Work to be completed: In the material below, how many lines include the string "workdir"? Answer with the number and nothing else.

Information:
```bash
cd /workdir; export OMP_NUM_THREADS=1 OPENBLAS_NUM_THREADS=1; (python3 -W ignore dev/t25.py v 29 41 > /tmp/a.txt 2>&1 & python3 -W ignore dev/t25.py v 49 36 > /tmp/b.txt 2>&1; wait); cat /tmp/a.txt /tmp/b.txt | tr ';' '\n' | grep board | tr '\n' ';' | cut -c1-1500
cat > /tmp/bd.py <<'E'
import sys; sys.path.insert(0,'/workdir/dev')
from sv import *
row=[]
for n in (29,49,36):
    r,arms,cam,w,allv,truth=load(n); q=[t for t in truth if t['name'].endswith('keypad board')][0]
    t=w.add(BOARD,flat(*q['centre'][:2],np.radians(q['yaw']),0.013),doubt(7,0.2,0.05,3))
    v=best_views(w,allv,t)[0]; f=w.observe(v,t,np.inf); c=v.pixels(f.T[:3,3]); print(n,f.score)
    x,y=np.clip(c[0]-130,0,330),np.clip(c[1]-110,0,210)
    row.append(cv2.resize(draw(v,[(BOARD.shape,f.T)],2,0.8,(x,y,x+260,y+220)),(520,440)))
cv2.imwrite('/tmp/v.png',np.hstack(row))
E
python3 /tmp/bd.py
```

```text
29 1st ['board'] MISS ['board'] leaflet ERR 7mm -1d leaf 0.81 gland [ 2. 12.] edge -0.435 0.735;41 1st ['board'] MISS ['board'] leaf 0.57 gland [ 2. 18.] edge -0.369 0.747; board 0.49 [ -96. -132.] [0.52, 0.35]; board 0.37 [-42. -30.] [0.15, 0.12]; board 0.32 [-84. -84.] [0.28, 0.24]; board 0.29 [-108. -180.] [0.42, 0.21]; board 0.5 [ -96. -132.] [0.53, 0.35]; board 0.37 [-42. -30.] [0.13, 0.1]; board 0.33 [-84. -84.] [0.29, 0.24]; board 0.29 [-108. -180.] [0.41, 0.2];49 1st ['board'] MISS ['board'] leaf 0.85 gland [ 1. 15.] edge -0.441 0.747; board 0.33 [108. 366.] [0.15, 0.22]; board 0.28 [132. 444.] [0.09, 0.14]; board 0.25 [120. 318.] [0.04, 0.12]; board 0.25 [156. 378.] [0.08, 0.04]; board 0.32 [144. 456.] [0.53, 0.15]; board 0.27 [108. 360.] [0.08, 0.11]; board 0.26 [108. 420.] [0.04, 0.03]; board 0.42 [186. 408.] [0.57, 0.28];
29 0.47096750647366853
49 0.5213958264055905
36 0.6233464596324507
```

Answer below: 2